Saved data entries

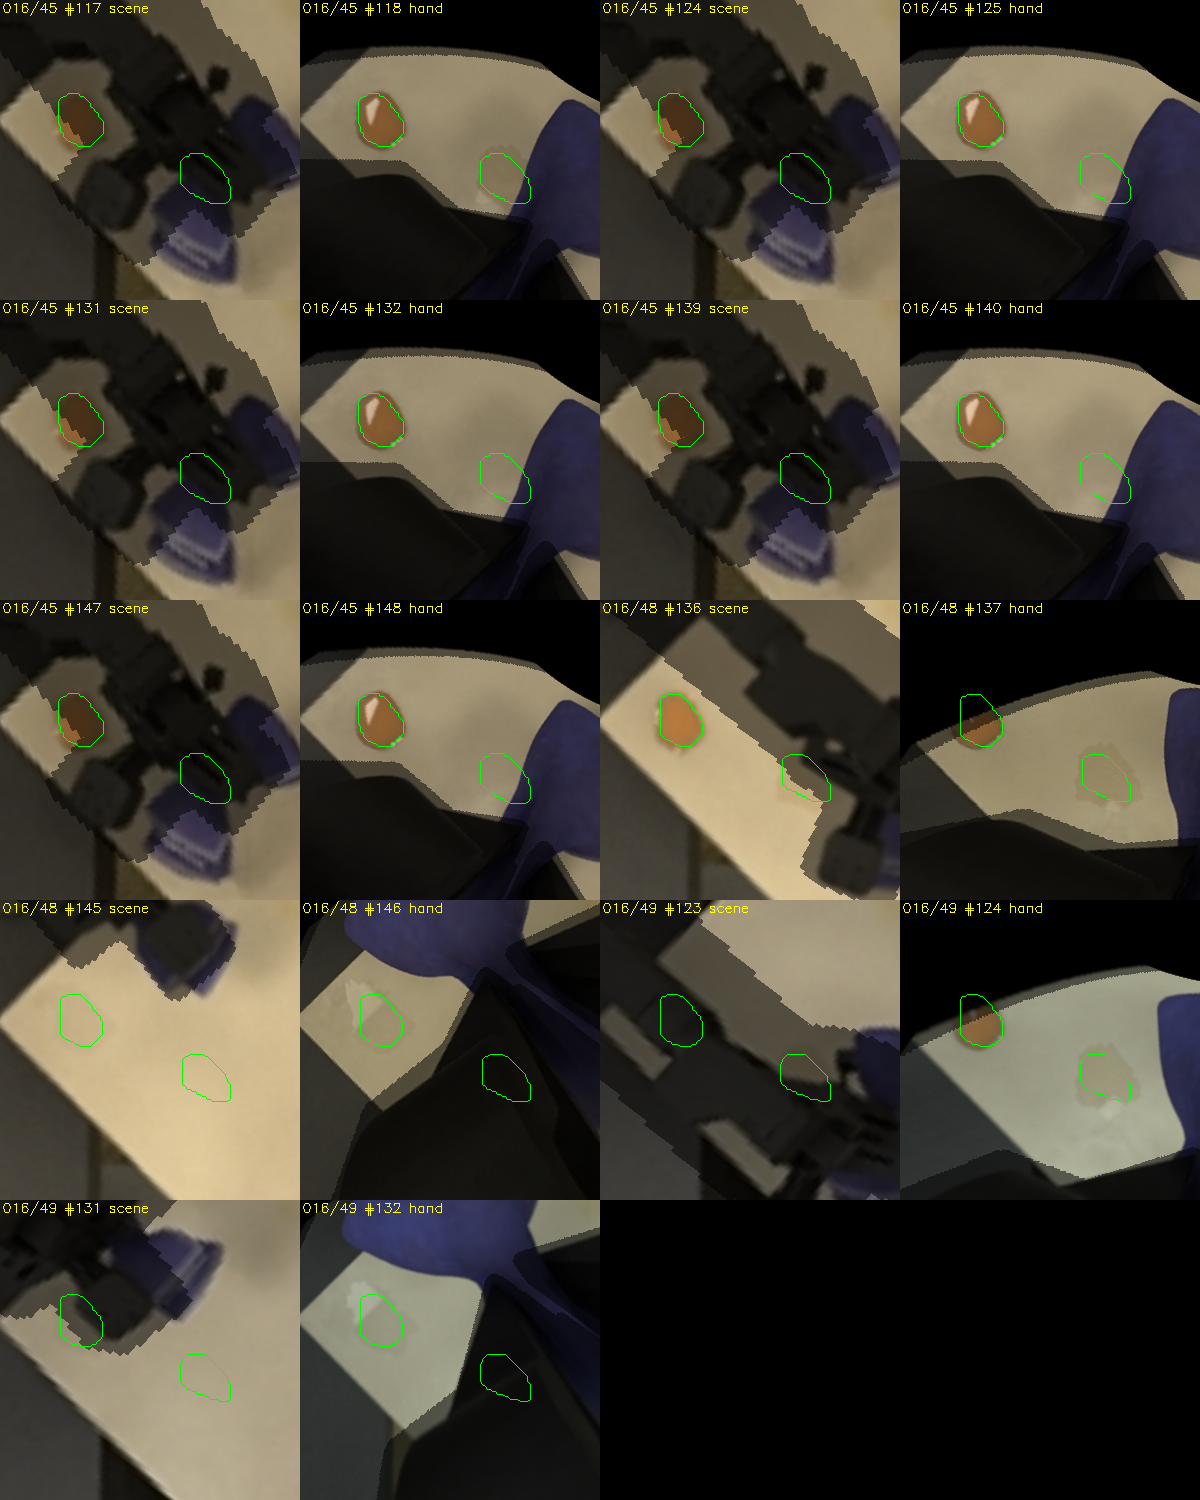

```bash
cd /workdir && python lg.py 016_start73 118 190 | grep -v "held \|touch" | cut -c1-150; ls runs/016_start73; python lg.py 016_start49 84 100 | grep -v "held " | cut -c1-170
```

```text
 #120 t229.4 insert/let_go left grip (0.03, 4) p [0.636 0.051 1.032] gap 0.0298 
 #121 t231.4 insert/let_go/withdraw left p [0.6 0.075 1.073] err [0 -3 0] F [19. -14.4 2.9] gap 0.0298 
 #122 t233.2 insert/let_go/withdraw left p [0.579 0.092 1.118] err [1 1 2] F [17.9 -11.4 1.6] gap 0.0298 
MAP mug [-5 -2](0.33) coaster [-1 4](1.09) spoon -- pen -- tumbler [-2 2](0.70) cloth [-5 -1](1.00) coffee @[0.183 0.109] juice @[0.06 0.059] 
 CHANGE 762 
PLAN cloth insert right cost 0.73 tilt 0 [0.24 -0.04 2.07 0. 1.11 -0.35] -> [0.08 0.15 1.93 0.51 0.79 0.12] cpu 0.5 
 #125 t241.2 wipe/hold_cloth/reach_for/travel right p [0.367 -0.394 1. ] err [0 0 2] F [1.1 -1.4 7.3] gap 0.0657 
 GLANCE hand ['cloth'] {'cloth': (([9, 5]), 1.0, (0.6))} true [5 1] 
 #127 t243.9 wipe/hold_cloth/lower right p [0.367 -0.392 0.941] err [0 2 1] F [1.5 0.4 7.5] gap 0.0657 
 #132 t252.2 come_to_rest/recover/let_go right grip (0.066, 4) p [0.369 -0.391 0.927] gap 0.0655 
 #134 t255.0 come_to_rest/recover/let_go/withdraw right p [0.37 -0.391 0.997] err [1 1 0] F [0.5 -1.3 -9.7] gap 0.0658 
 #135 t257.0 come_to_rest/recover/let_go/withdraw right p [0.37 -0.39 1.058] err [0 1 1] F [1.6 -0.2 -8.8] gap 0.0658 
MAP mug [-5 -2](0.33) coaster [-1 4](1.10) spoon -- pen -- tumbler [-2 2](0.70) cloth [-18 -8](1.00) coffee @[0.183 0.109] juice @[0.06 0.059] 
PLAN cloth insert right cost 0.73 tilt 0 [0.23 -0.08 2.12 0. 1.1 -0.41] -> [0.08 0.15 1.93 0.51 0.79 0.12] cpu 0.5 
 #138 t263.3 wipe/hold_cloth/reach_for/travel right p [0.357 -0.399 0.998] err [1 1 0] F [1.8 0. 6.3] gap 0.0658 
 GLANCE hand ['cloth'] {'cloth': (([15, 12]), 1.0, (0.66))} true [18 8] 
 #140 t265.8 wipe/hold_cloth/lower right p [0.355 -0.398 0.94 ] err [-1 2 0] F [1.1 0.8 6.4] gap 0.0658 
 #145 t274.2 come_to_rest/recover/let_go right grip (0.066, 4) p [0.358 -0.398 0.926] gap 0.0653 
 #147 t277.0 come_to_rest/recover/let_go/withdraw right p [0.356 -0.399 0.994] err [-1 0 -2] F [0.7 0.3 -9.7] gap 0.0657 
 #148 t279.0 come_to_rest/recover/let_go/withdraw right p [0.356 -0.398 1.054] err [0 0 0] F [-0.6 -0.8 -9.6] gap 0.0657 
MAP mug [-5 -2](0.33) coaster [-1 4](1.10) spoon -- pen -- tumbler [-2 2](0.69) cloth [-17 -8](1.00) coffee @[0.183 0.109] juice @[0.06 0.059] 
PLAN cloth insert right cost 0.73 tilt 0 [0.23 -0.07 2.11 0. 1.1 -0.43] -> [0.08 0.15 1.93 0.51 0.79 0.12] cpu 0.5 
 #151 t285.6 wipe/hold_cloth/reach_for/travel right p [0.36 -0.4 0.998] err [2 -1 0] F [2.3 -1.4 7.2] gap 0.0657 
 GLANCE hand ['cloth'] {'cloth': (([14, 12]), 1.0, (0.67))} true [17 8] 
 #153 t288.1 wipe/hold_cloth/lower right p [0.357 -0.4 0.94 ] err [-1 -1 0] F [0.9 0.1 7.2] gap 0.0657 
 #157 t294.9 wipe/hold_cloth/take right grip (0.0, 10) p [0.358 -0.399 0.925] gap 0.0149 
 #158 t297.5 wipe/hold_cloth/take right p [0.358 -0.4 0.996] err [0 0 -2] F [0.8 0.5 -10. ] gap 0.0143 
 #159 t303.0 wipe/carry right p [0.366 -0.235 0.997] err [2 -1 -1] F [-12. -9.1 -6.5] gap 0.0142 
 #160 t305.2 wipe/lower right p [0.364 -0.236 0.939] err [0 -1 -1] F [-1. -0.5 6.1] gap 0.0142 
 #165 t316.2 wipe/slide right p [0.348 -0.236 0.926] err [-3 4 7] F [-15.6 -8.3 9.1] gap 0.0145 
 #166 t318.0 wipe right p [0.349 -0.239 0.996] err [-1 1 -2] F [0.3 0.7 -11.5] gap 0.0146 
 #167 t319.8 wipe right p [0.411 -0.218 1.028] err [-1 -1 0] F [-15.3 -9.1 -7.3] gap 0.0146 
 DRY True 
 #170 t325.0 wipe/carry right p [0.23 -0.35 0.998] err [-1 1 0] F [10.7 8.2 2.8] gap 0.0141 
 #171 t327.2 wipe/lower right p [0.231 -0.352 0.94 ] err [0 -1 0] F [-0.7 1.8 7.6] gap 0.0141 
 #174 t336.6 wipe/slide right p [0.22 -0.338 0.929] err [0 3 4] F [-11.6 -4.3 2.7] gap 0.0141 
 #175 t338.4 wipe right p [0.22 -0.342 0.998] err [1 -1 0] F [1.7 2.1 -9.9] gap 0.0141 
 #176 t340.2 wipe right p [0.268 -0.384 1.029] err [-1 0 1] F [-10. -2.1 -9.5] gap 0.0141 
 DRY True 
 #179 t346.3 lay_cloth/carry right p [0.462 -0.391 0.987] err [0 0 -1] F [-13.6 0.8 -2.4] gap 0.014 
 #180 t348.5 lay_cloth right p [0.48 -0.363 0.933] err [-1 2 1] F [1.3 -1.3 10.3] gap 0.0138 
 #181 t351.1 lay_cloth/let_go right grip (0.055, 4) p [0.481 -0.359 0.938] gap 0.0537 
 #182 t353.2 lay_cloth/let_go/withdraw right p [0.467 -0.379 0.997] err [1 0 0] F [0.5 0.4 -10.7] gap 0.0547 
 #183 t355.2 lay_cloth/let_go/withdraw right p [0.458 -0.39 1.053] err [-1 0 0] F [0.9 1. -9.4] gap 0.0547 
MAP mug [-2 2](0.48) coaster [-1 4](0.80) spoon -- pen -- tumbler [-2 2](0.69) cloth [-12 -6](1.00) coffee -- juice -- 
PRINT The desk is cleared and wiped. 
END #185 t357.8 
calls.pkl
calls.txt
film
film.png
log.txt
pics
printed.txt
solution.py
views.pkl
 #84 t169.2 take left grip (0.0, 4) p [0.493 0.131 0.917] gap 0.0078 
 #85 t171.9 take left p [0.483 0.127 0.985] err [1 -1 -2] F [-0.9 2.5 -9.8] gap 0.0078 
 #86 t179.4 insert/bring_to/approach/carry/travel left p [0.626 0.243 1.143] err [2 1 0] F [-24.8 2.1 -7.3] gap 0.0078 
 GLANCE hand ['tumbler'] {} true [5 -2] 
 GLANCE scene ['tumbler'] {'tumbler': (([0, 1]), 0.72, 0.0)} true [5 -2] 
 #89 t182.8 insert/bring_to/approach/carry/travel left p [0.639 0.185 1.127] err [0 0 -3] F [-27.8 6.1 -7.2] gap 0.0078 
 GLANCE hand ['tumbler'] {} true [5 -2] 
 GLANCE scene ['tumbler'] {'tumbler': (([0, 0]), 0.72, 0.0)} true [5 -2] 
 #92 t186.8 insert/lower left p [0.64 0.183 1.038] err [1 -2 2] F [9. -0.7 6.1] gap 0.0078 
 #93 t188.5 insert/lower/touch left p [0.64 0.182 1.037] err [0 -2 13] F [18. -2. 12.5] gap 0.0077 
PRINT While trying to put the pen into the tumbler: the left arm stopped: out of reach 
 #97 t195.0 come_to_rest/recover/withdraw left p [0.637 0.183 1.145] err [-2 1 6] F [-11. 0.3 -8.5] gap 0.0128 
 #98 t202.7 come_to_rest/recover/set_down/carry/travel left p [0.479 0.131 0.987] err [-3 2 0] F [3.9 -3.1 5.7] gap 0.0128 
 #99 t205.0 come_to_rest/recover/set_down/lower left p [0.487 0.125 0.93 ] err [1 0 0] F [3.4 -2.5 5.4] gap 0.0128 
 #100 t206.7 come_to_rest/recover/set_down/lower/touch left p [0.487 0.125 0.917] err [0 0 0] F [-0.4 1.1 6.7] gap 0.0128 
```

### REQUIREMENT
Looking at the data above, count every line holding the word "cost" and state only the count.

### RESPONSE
3